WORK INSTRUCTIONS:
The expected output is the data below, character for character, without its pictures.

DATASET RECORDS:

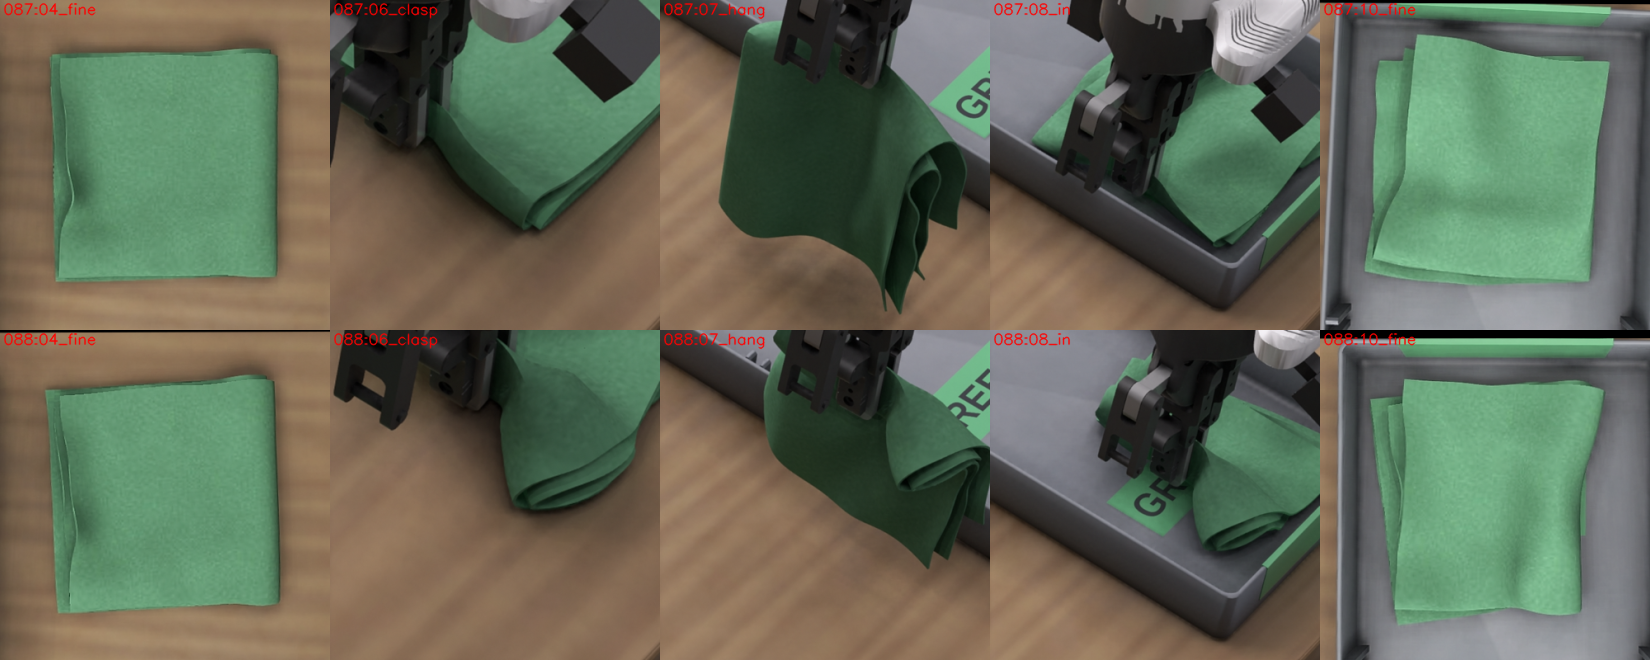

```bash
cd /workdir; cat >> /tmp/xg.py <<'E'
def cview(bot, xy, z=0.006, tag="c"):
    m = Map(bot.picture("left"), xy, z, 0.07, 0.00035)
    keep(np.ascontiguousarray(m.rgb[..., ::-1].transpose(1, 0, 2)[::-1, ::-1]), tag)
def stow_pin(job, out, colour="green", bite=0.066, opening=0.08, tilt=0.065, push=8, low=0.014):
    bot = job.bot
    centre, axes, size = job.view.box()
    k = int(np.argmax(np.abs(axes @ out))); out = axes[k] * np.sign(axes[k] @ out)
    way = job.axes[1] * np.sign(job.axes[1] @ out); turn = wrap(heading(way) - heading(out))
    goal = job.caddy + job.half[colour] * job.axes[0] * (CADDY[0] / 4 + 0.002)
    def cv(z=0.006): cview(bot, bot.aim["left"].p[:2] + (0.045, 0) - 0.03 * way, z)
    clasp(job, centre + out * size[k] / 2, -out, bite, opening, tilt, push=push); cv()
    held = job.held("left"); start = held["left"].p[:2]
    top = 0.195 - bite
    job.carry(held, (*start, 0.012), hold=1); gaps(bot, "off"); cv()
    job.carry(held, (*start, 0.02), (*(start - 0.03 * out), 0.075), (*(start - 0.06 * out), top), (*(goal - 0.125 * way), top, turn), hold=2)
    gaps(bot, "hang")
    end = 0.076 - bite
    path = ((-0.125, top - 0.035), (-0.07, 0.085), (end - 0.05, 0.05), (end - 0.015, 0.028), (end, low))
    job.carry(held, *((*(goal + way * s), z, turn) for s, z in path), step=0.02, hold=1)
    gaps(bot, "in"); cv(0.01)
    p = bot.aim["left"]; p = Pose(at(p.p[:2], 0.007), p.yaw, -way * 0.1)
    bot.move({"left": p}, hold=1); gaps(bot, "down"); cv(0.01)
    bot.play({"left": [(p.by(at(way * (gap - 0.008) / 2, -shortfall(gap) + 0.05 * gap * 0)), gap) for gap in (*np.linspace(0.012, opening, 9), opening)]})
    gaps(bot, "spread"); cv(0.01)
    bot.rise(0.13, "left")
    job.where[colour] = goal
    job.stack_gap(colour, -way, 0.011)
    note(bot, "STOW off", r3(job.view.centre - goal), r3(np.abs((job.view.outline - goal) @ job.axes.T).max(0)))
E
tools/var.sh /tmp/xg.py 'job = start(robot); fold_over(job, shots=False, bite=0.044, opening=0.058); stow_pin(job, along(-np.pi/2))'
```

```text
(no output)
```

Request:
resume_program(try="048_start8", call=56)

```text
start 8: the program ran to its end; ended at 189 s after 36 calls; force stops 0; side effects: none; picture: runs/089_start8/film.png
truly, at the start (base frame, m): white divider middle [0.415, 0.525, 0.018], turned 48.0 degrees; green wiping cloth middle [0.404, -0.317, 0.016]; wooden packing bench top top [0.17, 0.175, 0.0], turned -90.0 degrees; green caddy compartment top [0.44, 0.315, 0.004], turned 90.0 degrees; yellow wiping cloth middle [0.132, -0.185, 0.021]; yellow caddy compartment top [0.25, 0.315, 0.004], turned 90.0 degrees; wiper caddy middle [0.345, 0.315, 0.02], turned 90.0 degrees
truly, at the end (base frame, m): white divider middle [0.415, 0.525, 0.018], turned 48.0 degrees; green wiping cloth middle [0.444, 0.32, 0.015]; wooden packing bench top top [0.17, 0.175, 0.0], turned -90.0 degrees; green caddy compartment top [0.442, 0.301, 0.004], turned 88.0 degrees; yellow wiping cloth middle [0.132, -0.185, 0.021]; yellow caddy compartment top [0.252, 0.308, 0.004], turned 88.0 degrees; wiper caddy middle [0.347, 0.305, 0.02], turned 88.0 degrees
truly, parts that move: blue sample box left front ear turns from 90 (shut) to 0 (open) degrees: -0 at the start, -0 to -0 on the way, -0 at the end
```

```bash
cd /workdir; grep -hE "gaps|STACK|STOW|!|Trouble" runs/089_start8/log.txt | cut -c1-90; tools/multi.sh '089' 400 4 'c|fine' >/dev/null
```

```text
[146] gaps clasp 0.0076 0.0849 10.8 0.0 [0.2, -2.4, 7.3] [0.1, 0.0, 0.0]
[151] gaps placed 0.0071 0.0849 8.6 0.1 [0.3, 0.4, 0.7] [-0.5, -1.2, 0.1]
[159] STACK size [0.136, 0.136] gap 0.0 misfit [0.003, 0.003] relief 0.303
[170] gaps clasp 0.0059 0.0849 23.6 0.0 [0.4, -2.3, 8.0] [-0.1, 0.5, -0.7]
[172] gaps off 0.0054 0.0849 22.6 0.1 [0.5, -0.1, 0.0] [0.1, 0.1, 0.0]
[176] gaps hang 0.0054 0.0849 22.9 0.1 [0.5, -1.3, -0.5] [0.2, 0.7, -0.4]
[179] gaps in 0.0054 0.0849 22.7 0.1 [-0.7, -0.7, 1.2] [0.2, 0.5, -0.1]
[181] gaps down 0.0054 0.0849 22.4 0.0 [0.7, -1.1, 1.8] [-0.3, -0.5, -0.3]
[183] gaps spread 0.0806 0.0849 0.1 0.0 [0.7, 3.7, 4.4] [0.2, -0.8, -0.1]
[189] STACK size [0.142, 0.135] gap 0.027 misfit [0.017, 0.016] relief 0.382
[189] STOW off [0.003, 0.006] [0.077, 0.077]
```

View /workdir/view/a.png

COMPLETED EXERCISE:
```bash
cd /workdir; cat >> /tmp/xg.py <<'E'
def cview(bot, xy, z=0.006, tag="c"):
    m = Map(bot.picture("left"), xy, z, 0.07, 0.00035)
    keep(np.ascontiguousarray(m.rgb[..., ::-1].transpose(1, 0, 2)[::-1, ::-1]), tag)
def stow_pin(job, out, colour="green", bite=0.066, opening=0.08, tilt=0.065, push=8, low=0.014):
    bot = job.bot
    centre, axes, size = job.view.box()
    k = int(np.argmax(np.abs(axes @ out))); out = axes[k] * np.sign(axes[k] @ out)
    way = job.axes[1] * np.sign(job.axes[1] @ out); turn = wrap(heading(way) - heading(out))
    goal = job.caddy + job.half[colour] * job.axes[0] * (CADDY[0] / 4 + 0.002)
    def cv(z=0.006): cview(bot, bot.aim["left"].p[:2] + (0.045, 0) - 0.03 * way, z)
    clasp(job, centre + out * size[k] / 2, -out, bite, opening, tilt, push=push); cv()
    held = job.held("left"); start = held["left"].p[:2]
    top = 0.195 - bite
    job.carry(held, (*start, 0.012), hold=1); gaps(bot, "off"); cv()
    job.carry(held, (*start, 0.02), (*(start - 0.03 * out), 0.075), (*(start - 0.06 * out), top), (*(goal - 0.125 * way), top, turn), hold=2)
    gaps(bot, "hang")
    end = 0.076 - bite
    path = ((-0.125, top - 0.035), (-0.07, 0.085), (end - 0.05, 0.05), (end - 0.015, 0.028), (end, low))
    job.carry(held, *((*(goal + way * s), z, turn) for s, z in path), step=0.02, hold=1)
    gaps(bot, "in"); cv(0.01)
    p = bot.aim["left"]; p = Pose(at(p.p[:2], 0.007), p.yaw, -way * 0.1)
    bot.move({"left": p}, hold=1); gaps(bot, "down"); cv(0.01)
    bot.play({"left": [(p.by(at(way * (gap - 0.008) / 2, -shortfall(gap) + 0.05 * gap * 0)), gap) for gap in (*np.linspace(0.012, opening, 9), opening)]})
    gaps(bot, "spread"); cv(0.01)
    bot.rise(0.13, "left")
    job.where[colour] = goal
    job.stack_gap(colour, -way, 0.011)
    note(bot, "STOW off", r3(job.view.centre - goal), r3(np.abs((job.view.outline - goal) @ job.axes.T).max(0)))
E
tools/var.sh /tmp/xg.py 'job = start(robot); fold_over(job, shots=False, bite=0.044, opening=0.058); stow_pin(job, along(-np.pi/2))'
```

```text
(no output)
```

Request:
resume_program(try="048_start8", call=56)

```text
start 8: the program ran to its end; ended at 189 s after 36 calls; force stops 0; side effects: none; picture: runs/089_start8/film.png
truly, at the start (base frame, m): white divider middle [0.415, 0.525, 0.018], turned 48.0 degrees; green wiping cloth middle [0.404, -0.317, 0.016]; wooden packing bench top top [0.17, 0.175, 0.0], turned -90.0 degrees; green caddy compartment top [0.44, 0.315, 0.004], turned 90.0 degrees; yellow wiping cloth middle [0.132, -0.185, 0.021]; yellow caddy compartment top [0.25, 0.315, 0.004], turned 90.0 degrees; wiper caddy middle [0.345, 0.315, 0.02], turned 90.0 degrees
truly, at the end (base frame, m): white divider middle [0.415, 0.525, 0.018], turned 48.0 degrees; green wiping cloth middle [0.444, 0.32, 0.015]; wooden packing bench top top [0.17, 0.175, 0.0], turned -90.0 degrees; green caddy compartment top [0.442, 0.301, 0.004], turned 88.0 degrees; yellow wiping cloth middle [0.132, -0.185, 0.021]; yellow caddy compartment top [0.252, 0.308, 0.004], turned 88.0 degrees; wiper caddy middle [0.347, 0.305, 0.02], turned 88.0 degrees
truly, parts that move: blue sample box left front ear turns from 90 (shut) to 0 (open) degrees: -0 at the start, -0 to -0 on the way, -0 at the end
```

```bash
cd /workdir; grep -hE "gaps|STACK|STOW|!|Trouble" runs/089_start8/log.txt | cut -c1-90; tools/multi.sh '089' 400 4 'c|fine' >/dev/null
```

```text
[146] gaps clasp 0.0076 0.0849 10.8 0.0 [0.2, -2.4, 7.3] [0.1, 0.0, 0.0]
[151] gaps placed 0.0071 0.0849 8.6 0.1 [0.3, 0.4, 0.7] [-0.5, -1.2, 0.1]
[159] STACK size [0.136, 0.136] gap 0.0 misfit [0.003, 0.003] relief 0.303
[170] gaps clasp 0.0059 0.0849 23.6 0.0 [0.4, -2.3, 8.0] [-0.1, 0.5, -0.7]
[172] gaps off 0.0054 0.0849 22.6 0.1 [0.5, -0.1, 0.0] [0.1, 0.1, 0.0]
[176] gaps hang 0.0054 0.0849 22.9 0.1 [0.5, -1.3, -0.5] [0.2, 0.7, -0.4]
[179] gaps in 0.0054 0.0849 22.7 0.1 [-0.7, -0.7, 1.2] [0.2, 0.5, -0.1]
[181] gaps down 0.0054 0.0849 22.4 0.0 [0.7, -1.1, 1.8] [-0.3, -0.5, -0.3]
[183] gaps spread 0.0806 0.0849 0.1 0.0 [0.7, 3.7, 4.4] [0.2, -0.8, -0.1]
[189] STACK size [0.142, 0.135] gap 0.027 misfit [0.017, 0.016] relief 0.382
[189] STOW off [0.003, 0.006] [0.077, 0.077]
```

View /workdir/view/a.png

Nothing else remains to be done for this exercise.